Thursday, June 19, 2014
Wednesday, June 18, 2014
Panel #1: The Timbre Tantrum
DoubleDeka Ultrasonic VCO
This unique VCO consists of an ultrasonic oscillator core followed by a parallel pair of waveform generators.Each waveform generator consists of a switched multi-octave divider followed by circuitry to generate a 10-step waveform using a set of 10 slider potentiometers. Also included are a novel synchronization circuit with two different operating modes and a built-in "digital ring modulator" (DRM) for producing a wide variety of synchronized and anharmonic sounds. The oscillator core is highly stable (better than 20 ppm/K in the prototype) and features wide-range, accurate tracking (better than 0.05% over fifteen octaves). The variable waveform generator provides fine control over an enormous range of available timbers.
Teezer Through-Zero FM VCO
This module is a sawtooth-based VCO capable of frequency modulation (FM) extending past zero frequency into the negative-frequency regime. Thru-zero FM provides a much wider and richer variety of sounds than "ordinary" (positive frequency only) FM.
The negative-frequency version of a waveform is simply a time-reversed replica of the original waveform.When a VCO is modulated through zero frequency, the waveform slows down to a stop and then speeds back up in the reverse direction. Here is a picture of the core sawtooth wave being modulated to negative frequencies. On the left side of the picture the wave is a down ramp, and on the right side it's an up ramp, with the zerofrequency point being at the broad dip.

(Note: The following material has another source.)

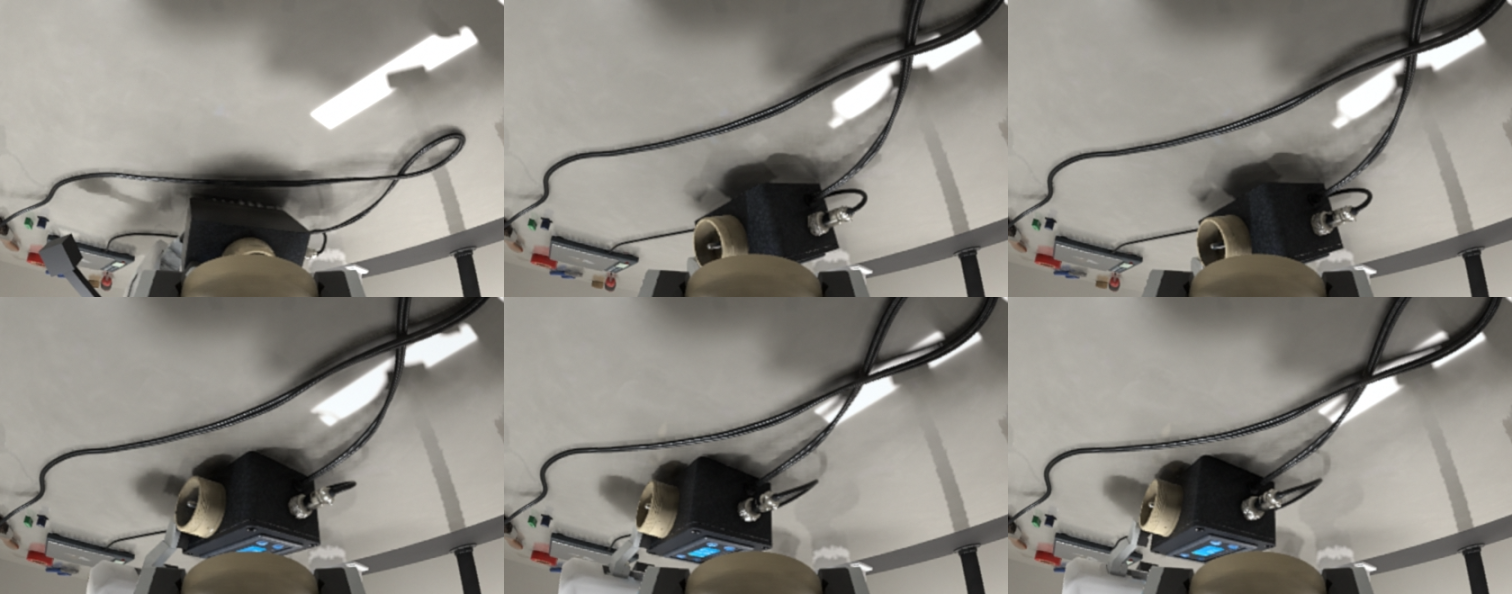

The Teezer's output waveforms also include triangle and sine waves, for producing sounds with fewer high harmonics, as typically used for bell sounds, train whistles, and so on. The unit also features a variable synchronization control that can be adjusted over a range of settings from hard sync to a fairly loose soft sync.
The module can also serve as a highly accurate and stable "ordinary" VCO (i.e., without the deep FM), with upramp, downramp, triangle and sine output waveforms.
Wavolver II Waveshaper
The Wavolver is a novel, versatile waveshaper that generates a special kind of double-pulse waveform along with an extra folded-wave section added between the pulses. It generates a wide range of timbres from a gentle sine or triangle wave to a very rich signal with multiple zero-crossings per cycle.
The module can be driven by any continuously varying signal. For simplicity let's assume a Tri wave at the input. The circuitry works by only passing the input signal when its amplitude (positive or negative) is above a threshold set by the Pulse Width control. When it's below the threshold the output signal is zero. This is shown on the left side of the following figure. The signal consists of steeple-shaped pulses that can be swept from narrow for high harmonic content to full width, which results in a triangle wave ("Width" and "Width mod" controls). This represents a wider range of timbres than from the familiar rectangular pulse generators, which give a square waves at full width.
In addition to the double-pulse generator, the Wavolver has circuitry to generate a series of evolving folded waves between the pulses. These are mixed into the output via the "Fold mix" control. The right side of the above figure illustrates the folding at a 50% level for two different pulse widths. The folder output is available separately to allow individual processing of the double pulses and the folds.
The double-pulse signal consists of a positive pulse and a negative one, and the resulting signal has odd harmonics only. The capability to produce waves with strong, odd-only harmonics is practically never seen in classical VCO/waveshaper designs. There is a wide area of timber space available here that has been largely ignored. Adding the folder output produces high-energy even harmonics in the signal's spectrum.
In the Wavolver II there are several ways to modify the basic waveforms discussed above. First, the amplitude of the second pulse can be continuously tuned from -5V (as shown above) to +5V ("Pulse 2 amp" control). At full positive amplitude, the signal has two identical positive pulses, resulting in a signal at twice the frequency of the driving signal. Waves with the second harmonic stronger than the fundamental are musically useful, as some acoustic instruments (bowed strings) share this characteristic.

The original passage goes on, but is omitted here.